A luta do quilombo Paiol de Telha pelo reconhecimento de seu território é emblemática inclusive no âmbito do Sistema de Justiça. Em 2013 a comunidade objete decisão judicial favorável ao reconhecimento da constitucionalidade do Decreto Federal 4887/03, jurisprudência essa determinante para que a comunidade e muitas outras em todo Brasil conquistem a titulação de seus territórios.
A titulação do Fundão
O processo administrativo de titulação do território da comunidade Paiol de Telha foi aberto junto ao Incra em 2005, mas os estudos e decisões administrativas que reconheceram o território da comunidade só foram finalizados em outubro de 2014, quando o Instituto assinou a portaria de reconhecimento do território da comunidade.
Porém, para que a comunidade conquiste a titulação de suas terras é necessário que o Incra desaproprie as pessoas que têm títulos de propriedade válidos dentro do território tradicional, medida que não foi tomada até o momento.
Em maio de 2015, diante da inércia do Incra, a comunidade do Paiol de Telha ocupou parte de seu território tradicional, fato que contribuiu para a então presidenta da República, Dilma Rousseff, assinasse, em 22 de junho, o decreto de desapropriação em favor da comunidade.
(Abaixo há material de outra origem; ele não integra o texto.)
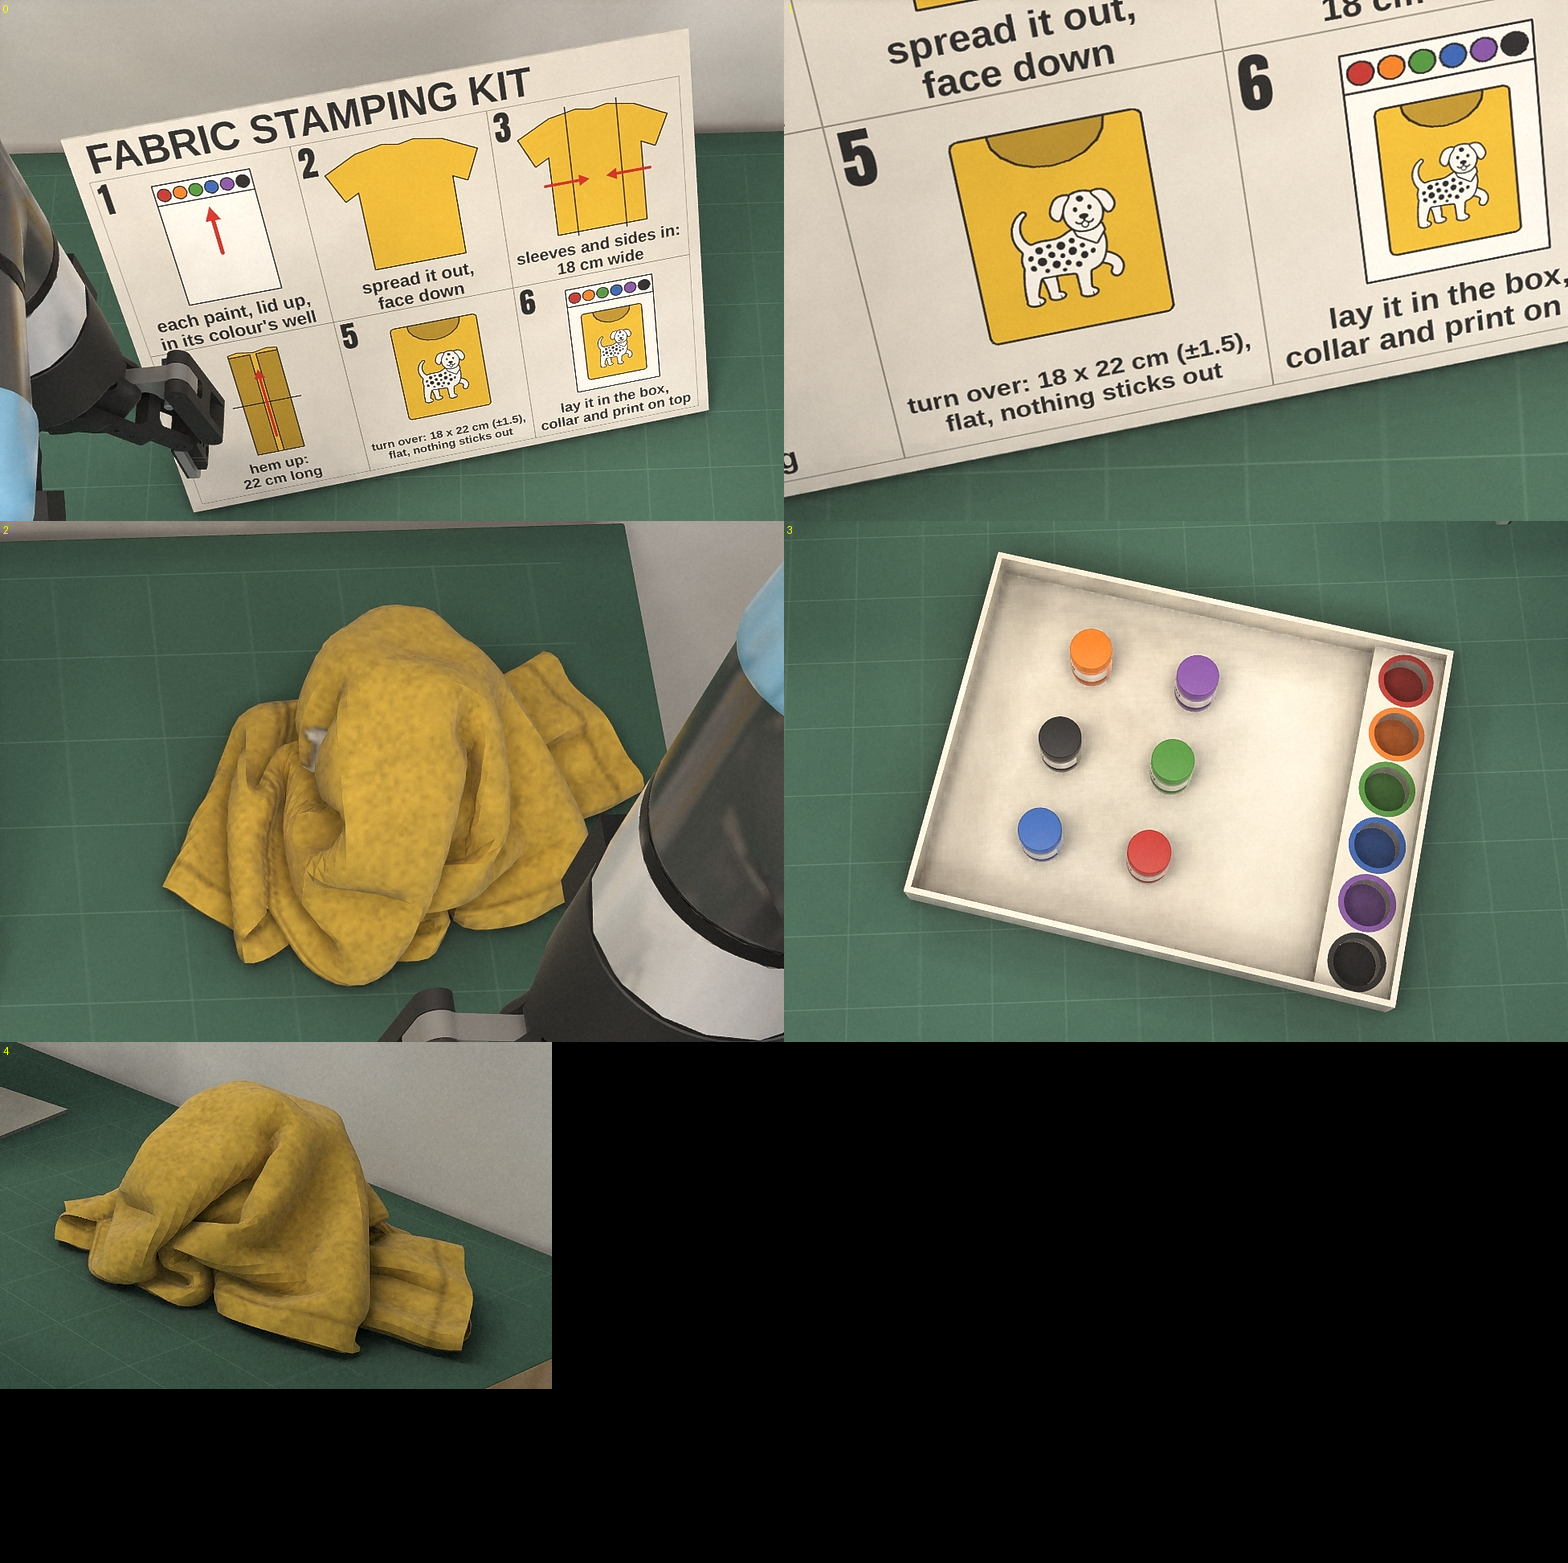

Ainda assim, até o momento o Instituto não concluiu as desapropriações para enfim titular o território da comunidade.
Contrariamente ao que determina a legislação, que estabelece que o Incra deve ajuizar prontamente as ações de desapropriação, o órgão tem buscado construir acordos com a Cooperativa Agrária, para que a desapropriação decorra de consenso, e não de desapropriação judicial.
Apesar disso, o acordo se estende excessivamente e quem sofre com a espera é a comunidade quilombola, que não tem seu direito efetivado e, com isso, dificuldade de acesso a uma série de outros direitos.
Segundo informações do Incra, existiria uma hipoteca em uma das áreas que devem ser desapropriadas, o que estaria atrasando a concretização do acordo. A Cooperativa Agrária, cooperativa de colonos europeus que produz commodities para exportação, atual proprietária das terras, deve retirar a hipoteca para que o acordo pudesse ser realizado. Desta forma, a comunidade está à mercê da vontade de quem lhe tomou as terras no passado para que tenha de volta seu território titulado.
E esse ainda não é o único desafio da comunidade. O território do Fundão, como é chamado pelos integrantes da comunidade, é composto por 17 propriedades diferentes e o acordo do Incra com a cooperativa abrange apenas duas dessas áreas. Assim, a morosidade na titulação dessas duas áreas evidencia o quanto a comunidade do Paiol ainda tem que lutar para conquistar a titulação completa de seu território. Diante deste cenário, não há sequer uma previsão de quando o território do Paiol de Telha será totalmente titulado.
A política nacional de titulação de territórios quilombolas
Quilombolas do Paiol de Telha debateram ainda a necessidade de enfrentar o atual cenário de quase total paralização do Incra nas titulações de territórios em todo o Brasil. Neste ano, o orçamento nacional para realização das atividades relativas ao seguimento dos processos administrativos de titulação é de pouco mais de 500 mil reais e estariam disponíveis para a desapropriação de terras pouco mais de 3 milhões de reais.
Esse orçamento é absolutamente insuficiente para os fins a que se destina, e demonstra uma baixa significativa na destinação de recursos para tais finalidade. O Governo Federal, por pressão de ruralistas, busca asfixiar a política de titulação através do orçamento, como já se analisava desde o último ano.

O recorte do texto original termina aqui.